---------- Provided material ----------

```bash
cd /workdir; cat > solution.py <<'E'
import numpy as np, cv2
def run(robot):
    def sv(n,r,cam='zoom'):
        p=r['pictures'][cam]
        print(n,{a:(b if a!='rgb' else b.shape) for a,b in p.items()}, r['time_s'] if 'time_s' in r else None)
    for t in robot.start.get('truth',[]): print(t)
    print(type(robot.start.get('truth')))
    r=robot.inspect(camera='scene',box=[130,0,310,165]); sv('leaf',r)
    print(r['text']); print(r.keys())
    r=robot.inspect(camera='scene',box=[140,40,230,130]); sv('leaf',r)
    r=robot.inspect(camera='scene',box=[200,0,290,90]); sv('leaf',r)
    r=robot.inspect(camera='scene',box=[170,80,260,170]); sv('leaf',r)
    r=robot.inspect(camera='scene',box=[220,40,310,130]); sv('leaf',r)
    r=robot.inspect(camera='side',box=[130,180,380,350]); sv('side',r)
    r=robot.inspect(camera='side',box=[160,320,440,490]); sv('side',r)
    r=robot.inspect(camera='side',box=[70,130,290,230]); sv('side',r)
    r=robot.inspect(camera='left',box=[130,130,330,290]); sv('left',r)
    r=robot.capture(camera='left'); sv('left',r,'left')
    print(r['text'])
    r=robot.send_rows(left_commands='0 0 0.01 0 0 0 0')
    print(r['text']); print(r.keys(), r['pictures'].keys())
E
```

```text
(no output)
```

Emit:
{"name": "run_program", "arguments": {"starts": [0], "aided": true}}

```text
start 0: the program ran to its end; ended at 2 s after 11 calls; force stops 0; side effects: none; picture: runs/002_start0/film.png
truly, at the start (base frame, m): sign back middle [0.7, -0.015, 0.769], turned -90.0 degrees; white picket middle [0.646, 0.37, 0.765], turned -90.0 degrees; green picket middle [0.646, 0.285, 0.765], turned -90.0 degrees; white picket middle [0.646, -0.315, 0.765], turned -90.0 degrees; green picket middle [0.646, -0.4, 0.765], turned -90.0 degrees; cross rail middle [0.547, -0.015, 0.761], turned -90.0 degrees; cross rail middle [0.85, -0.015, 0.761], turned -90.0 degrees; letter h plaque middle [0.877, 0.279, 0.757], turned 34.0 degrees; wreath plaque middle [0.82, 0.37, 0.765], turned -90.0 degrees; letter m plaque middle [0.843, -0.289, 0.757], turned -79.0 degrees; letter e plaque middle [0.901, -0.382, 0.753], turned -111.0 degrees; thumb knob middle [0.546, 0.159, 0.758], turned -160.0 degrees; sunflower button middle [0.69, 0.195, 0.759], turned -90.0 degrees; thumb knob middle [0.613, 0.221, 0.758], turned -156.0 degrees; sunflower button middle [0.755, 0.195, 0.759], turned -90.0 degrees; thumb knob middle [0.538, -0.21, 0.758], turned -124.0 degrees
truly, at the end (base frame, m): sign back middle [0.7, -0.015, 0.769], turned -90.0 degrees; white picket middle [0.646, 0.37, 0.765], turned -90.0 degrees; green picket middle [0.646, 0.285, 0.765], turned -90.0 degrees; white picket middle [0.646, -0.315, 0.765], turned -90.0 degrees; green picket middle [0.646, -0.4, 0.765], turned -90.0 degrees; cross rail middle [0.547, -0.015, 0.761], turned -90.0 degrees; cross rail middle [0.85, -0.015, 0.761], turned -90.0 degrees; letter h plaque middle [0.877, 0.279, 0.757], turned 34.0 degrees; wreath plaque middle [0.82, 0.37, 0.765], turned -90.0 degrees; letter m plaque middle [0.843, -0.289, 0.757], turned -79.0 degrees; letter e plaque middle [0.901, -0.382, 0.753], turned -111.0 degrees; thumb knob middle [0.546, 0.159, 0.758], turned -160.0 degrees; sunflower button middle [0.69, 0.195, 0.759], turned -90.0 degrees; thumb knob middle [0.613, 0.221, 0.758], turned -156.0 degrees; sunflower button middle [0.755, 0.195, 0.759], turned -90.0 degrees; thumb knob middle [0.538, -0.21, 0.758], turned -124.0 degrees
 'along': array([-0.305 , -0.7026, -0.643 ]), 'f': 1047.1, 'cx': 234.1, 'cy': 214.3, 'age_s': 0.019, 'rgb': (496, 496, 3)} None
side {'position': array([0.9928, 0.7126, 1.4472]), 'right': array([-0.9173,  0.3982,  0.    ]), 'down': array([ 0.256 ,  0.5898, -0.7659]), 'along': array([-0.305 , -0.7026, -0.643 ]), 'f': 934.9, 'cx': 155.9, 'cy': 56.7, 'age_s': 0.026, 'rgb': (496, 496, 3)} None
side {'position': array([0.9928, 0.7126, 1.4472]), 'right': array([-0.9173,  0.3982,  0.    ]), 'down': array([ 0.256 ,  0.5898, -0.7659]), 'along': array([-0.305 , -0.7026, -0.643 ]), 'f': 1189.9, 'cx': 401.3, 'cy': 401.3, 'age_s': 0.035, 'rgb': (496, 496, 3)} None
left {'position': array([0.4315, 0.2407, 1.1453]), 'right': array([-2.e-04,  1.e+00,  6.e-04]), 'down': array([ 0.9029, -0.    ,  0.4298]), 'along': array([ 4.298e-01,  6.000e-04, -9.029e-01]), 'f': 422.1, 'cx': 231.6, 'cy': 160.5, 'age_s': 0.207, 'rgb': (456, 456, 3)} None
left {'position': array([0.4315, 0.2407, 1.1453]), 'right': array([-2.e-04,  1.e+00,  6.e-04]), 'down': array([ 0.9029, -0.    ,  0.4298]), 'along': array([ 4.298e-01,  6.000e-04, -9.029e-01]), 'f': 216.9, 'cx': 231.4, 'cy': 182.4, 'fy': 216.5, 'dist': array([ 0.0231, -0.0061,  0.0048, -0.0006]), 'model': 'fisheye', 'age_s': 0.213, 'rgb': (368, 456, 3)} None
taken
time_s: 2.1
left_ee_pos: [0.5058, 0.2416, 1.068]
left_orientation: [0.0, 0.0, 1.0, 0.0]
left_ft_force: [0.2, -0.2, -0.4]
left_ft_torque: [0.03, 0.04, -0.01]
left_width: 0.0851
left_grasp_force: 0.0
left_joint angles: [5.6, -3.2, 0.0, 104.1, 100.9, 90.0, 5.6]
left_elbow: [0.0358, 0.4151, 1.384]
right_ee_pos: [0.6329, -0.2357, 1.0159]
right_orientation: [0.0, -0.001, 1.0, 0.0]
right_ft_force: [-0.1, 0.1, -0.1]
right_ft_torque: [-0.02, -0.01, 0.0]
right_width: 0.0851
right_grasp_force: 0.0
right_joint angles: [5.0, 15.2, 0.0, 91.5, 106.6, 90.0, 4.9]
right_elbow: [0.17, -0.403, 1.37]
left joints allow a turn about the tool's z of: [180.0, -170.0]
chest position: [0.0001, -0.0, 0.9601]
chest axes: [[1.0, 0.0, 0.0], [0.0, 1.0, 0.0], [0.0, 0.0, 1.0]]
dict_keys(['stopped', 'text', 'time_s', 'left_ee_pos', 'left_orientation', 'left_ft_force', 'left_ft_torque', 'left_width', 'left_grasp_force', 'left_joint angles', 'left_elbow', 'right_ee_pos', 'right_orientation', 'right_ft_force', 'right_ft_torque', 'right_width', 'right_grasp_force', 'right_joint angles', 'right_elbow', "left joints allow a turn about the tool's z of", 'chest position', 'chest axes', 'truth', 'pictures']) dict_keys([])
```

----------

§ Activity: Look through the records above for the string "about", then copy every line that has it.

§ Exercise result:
left joints allow a turn about the tool's z of: [180.0, -170.0]
dict_keys(['stopped', 'text', 'time_s', 'left_ee_pos', 'left_orientation', 'left_ft_force', 'left_ft_torque', 'left_width', 'left_grasp_force', 'left_joint angles', 'left_elbow', 'right_ee_pos', 'right_orientation', 'right_ft_force', 'right_ft_torque', 'right_width', 'right_grasp_force', 'right_joint angles', 'right_elbow', "left joints allow a turn about the tool's z of", 'chest position', 'chest axes', 'truth', 'pictures']) dict_keys([])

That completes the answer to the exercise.